I’ll admit I suffered a twinge of liberal guilt when I bought my last car in November. I went for an Infiniti G35, one of Infiniti’s low-end models but hardly anything to be ashamed about. Moon roof, 280 horsepower, standard leather interior. Its drawback is relatively poor gas mileage – about 18 in the city. My last car was an Infiniti, and after I bought it I promised myself my next vehicle would be a greener model. Maybe one of those hybrid jobs.
Hurricane Katrina threw me off of this plan, as she has off of so many others. She killed my old G35 in its infancy, after only 15,000 miles and 18 months of service. I knew when I left it behind I would never see it again. But I was afraid to evacuate New Orleans with my family in two cars – we might get separated in the traffic – and the other car was larger and could carry more stuff. That is another story.
When I came back after the storm and verified that my poor car had taken on 12 feet of water, I reacted like someone who just lost a beloved pet. I had to have another one, just like the last. The green promise went out the window. Oh, I tried. I thumbed through many a car guide. I even subscribed to the on-line Consumer Reports new car guide and ran every model I could think of against the G35. Had to have it. It was more a matter of putting things back the way they were, than any consideration about what was the best car. So I bought it, and screw the environment.
Lucky for me, my petty liberal guilt was assuaged by a column in the Wall Street Journallast week. In speaking about so-called “green” houses, the author, architectural critic David Akst, pointed out quite acerbically that green is relative. He noted that most green homes are single-family dwellings with high square footage. What is green about a 15,000 square foot house, he asks, even if it is solar heated? You still have to chop down and process trees, chemically treat wood, manufacture paint and plastic to build a house. The bigger the house, the more natural resources have to be consumed.
Green is small, a mobile home, for instance. No one with the resources to build green builds modest. Green houses are usually ostentations mansions, and thus a waste of building materials. A real green building is a tenement with 600 square foot apartments, or a house with 3 families living in it. Efficiency makes something green, and efficiency does not mean solar power. It means people living modestly, in close quarters.

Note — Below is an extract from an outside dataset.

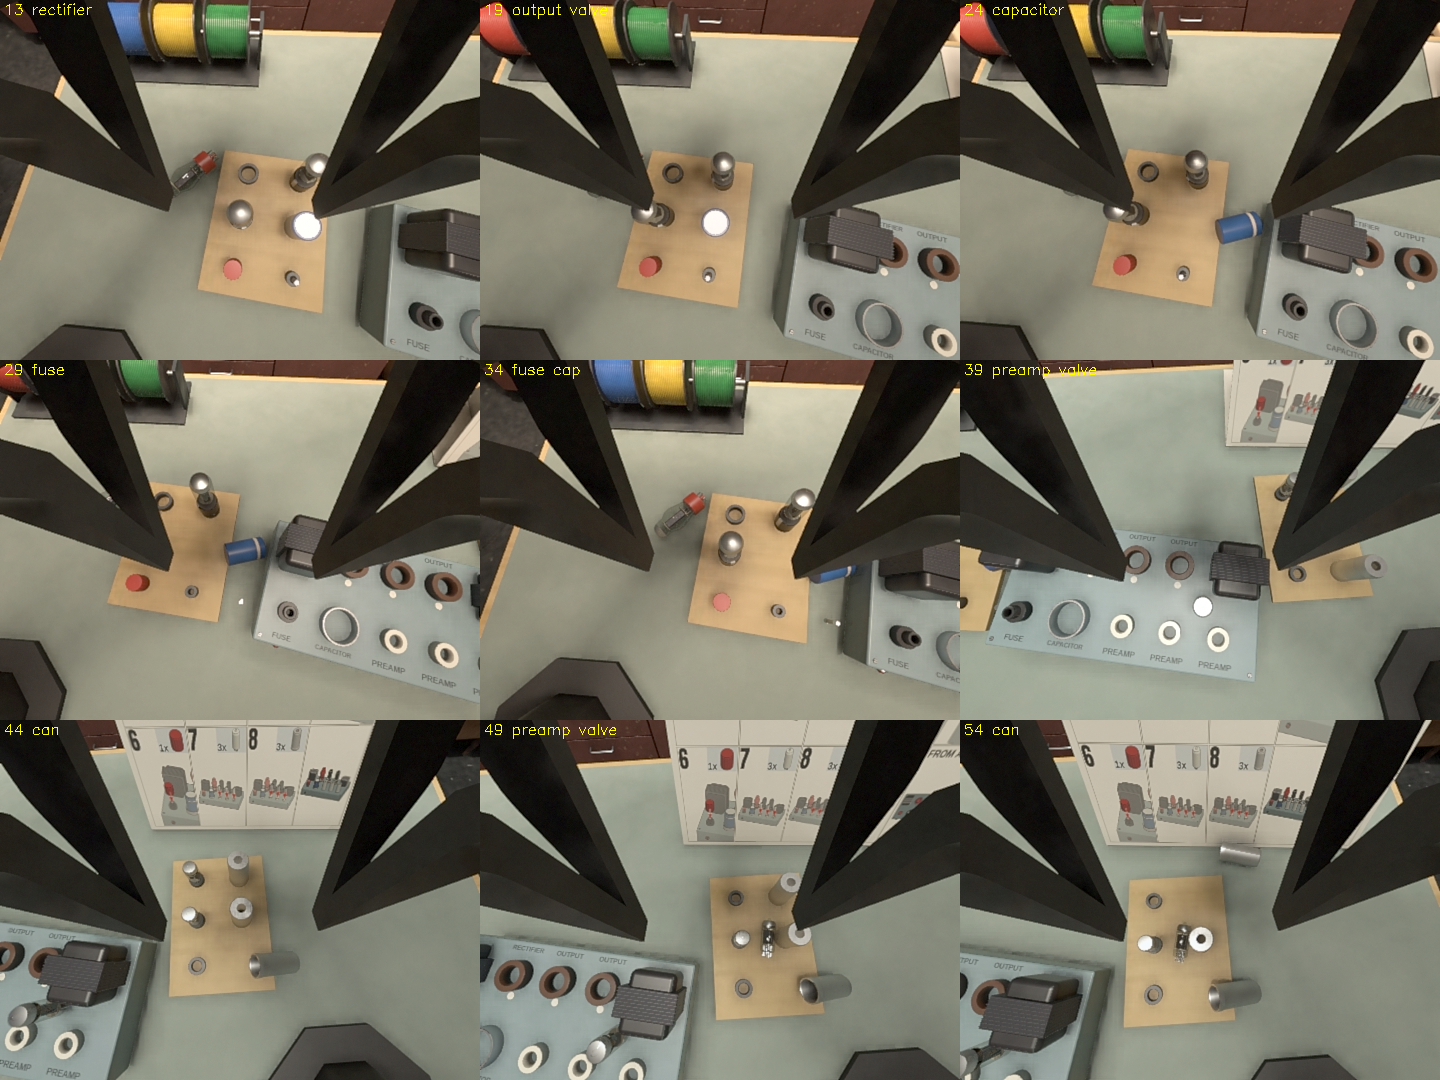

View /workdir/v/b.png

Akst makes the point that people who design and live in green houses often make lifestyle choices that negate the benefits of the houses. For instance, a green home that is a 2-hour commute from work is hardly green, is it? Even if the owner buys a hybrid car that gets 60 miles per gallon, the wear-and-tear of the commute uses up the car, meaning more frequent oil changes, battery changes, new tires, and in the end, a new car at an earlier date.
Which brings me to my green gas guzzler. I live in a small country town, and my office is literally next to a cow pasture. My house is 7 miles from my office, and I can make the drive in 9 minutes flat. I fill up my tank once every 3 weeks. Who is greener, I in the country gas guzzler or the Los Angelino who lives 25 miles from work, takes 70 minutes to get there, and owns a hybrid but still has to refill the tank every weekend? Even if he carpools, the Angelino will have a devil of a time keeping up with me. And if I turn off my air conditioner and open my moon roof, well, he’s whipped.
So I am green after all. Not green because my car gets low mileage, but green because I have made a lifestyle choice that permits me to use less non-renewable resources. Green is not about what you choose to buy. That is mindless, consumerist thinking. Green is about how you choose to live.